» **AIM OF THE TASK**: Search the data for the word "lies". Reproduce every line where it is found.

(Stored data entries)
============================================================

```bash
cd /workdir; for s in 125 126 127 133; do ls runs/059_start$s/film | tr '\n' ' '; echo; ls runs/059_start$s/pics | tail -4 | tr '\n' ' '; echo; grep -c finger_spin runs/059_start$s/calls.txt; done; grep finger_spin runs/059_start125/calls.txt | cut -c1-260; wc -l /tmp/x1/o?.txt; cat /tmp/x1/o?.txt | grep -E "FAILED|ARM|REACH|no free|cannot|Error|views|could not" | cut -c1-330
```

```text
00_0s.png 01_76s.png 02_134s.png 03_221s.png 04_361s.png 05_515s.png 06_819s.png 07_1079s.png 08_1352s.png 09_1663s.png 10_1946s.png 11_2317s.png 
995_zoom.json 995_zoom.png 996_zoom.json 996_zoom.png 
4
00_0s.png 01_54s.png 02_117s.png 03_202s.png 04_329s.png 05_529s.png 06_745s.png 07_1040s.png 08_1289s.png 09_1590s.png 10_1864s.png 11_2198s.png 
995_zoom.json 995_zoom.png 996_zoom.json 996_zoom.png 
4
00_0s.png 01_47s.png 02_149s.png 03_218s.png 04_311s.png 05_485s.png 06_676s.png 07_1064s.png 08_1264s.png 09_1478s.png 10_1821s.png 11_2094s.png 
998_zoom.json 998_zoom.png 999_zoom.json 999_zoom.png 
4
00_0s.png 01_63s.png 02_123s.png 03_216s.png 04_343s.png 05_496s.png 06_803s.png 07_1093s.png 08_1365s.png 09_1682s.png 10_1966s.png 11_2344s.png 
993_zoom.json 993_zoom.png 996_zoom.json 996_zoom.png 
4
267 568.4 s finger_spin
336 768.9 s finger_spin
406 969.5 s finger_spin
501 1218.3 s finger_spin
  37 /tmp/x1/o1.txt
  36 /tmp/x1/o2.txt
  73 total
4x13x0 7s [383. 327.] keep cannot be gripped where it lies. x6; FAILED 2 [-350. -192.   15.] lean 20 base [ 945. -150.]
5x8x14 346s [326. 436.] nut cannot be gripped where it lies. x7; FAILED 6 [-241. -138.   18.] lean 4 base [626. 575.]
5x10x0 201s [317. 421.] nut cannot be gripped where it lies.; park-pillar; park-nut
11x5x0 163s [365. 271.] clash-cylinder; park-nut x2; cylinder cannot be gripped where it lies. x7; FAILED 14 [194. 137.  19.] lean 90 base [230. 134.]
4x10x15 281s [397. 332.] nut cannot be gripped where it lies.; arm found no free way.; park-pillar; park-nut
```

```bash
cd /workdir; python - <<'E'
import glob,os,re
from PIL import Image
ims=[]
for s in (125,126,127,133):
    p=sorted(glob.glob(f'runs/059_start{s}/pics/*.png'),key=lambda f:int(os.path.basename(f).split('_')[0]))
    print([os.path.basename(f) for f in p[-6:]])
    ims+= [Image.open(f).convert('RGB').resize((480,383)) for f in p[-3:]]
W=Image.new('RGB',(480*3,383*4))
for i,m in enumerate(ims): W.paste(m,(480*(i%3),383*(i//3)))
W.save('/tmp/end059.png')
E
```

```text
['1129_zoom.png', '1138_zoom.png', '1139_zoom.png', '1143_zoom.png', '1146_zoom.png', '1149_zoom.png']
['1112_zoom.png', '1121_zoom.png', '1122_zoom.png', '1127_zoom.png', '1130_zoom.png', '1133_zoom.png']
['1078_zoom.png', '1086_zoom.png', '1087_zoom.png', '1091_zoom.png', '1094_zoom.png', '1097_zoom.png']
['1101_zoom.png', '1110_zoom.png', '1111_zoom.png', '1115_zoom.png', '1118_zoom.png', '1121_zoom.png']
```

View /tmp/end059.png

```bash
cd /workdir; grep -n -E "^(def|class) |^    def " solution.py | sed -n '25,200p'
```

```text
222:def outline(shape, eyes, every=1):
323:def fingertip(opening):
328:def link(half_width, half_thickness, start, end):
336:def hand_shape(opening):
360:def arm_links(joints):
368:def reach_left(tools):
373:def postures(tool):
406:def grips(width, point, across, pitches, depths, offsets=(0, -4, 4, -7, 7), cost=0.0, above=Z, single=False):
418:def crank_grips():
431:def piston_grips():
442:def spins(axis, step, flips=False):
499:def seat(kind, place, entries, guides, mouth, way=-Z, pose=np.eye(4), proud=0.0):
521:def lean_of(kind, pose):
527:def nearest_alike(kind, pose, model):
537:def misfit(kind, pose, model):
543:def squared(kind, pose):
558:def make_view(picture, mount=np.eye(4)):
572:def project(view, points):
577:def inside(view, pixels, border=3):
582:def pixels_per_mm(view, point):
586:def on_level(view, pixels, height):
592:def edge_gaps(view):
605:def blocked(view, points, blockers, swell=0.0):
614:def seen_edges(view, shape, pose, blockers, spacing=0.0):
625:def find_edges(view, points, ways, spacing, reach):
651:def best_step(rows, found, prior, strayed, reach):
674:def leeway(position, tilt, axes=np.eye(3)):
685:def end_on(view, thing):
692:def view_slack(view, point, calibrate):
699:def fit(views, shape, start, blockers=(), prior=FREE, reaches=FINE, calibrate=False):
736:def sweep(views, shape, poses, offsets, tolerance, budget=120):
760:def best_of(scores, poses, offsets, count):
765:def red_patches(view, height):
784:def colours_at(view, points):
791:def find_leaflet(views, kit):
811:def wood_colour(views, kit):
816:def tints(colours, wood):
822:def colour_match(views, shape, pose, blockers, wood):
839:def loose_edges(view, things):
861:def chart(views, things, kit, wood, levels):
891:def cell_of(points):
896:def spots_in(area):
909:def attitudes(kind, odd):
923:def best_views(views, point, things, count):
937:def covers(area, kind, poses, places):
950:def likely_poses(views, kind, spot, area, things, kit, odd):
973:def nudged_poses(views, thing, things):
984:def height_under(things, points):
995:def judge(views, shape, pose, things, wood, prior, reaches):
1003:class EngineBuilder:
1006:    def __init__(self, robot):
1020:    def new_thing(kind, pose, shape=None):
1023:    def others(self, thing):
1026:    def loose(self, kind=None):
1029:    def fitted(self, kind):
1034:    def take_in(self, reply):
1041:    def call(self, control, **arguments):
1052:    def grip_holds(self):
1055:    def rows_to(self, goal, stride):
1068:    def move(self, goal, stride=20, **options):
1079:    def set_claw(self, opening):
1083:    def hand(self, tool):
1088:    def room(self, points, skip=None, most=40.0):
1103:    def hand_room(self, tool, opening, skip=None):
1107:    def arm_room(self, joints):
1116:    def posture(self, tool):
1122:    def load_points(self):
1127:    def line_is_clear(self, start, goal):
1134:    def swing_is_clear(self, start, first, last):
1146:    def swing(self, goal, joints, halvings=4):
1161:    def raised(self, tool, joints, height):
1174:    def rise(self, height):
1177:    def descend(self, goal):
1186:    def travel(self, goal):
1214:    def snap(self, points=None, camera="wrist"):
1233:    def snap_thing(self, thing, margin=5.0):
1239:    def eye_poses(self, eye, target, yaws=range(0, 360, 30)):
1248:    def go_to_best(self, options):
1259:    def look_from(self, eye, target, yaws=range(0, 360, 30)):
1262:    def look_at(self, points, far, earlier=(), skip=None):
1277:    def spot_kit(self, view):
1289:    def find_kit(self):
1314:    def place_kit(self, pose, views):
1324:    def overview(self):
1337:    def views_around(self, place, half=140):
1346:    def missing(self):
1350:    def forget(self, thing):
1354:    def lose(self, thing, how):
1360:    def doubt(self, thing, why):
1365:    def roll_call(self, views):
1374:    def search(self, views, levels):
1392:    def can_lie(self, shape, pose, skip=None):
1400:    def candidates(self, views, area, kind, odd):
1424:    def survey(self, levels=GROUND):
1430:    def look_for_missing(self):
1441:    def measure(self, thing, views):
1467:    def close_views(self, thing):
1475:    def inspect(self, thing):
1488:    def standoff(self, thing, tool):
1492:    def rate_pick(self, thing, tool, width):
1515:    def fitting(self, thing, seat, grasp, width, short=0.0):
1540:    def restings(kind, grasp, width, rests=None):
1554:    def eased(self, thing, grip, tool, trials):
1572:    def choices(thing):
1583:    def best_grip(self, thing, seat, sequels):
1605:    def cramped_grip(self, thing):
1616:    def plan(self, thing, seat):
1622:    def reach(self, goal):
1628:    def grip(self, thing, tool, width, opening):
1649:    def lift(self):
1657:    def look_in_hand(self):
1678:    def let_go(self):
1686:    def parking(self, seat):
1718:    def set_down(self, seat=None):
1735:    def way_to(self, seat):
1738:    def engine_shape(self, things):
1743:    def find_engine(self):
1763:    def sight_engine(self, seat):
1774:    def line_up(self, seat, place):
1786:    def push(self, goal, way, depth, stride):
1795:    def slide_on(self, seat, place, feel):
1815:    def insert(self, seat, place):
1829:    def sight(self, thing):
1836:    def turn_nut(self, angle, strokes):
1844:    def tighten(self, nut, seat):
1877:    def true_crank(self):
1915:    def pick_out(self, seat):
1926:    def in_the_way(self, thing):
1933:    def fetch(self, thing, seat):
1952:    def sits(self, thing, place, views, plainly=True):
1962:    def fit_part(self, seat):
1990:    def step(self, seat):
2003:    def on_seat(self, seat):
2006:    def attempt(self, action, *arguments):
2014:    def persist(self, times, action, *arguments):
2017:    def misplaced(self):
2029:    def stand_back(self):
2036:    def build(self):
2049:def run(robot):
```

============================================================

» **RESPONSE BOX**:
4x13x0 7s [383. 327.] keep cannot be gripped where it lies. x6; FAILED 2 [-350. -192.   15.] lean 20 base [ 945. -150.]
5x8x14 346s [326. 436.] nut cannot be gripped where it lies. x7; FAILED 6 [-241. -138.   18.] lean 4 base [626. 575.]
5x10x0 201s [317. 421.] nut cannot be gripped where it lies.; park-pillar; park-nut
11x5x0 163s [365. 271.] clash-cylinder; park-nut x2; cylinder cannot be gripped where it lies. x7; FAILED 14 [194. 137.  19.] lean 90 base [230. 134.]
4x10x15 281s [397. 332.] nut cannot be gripped where it lies.; arm found no free way.; park-pillar; park-nut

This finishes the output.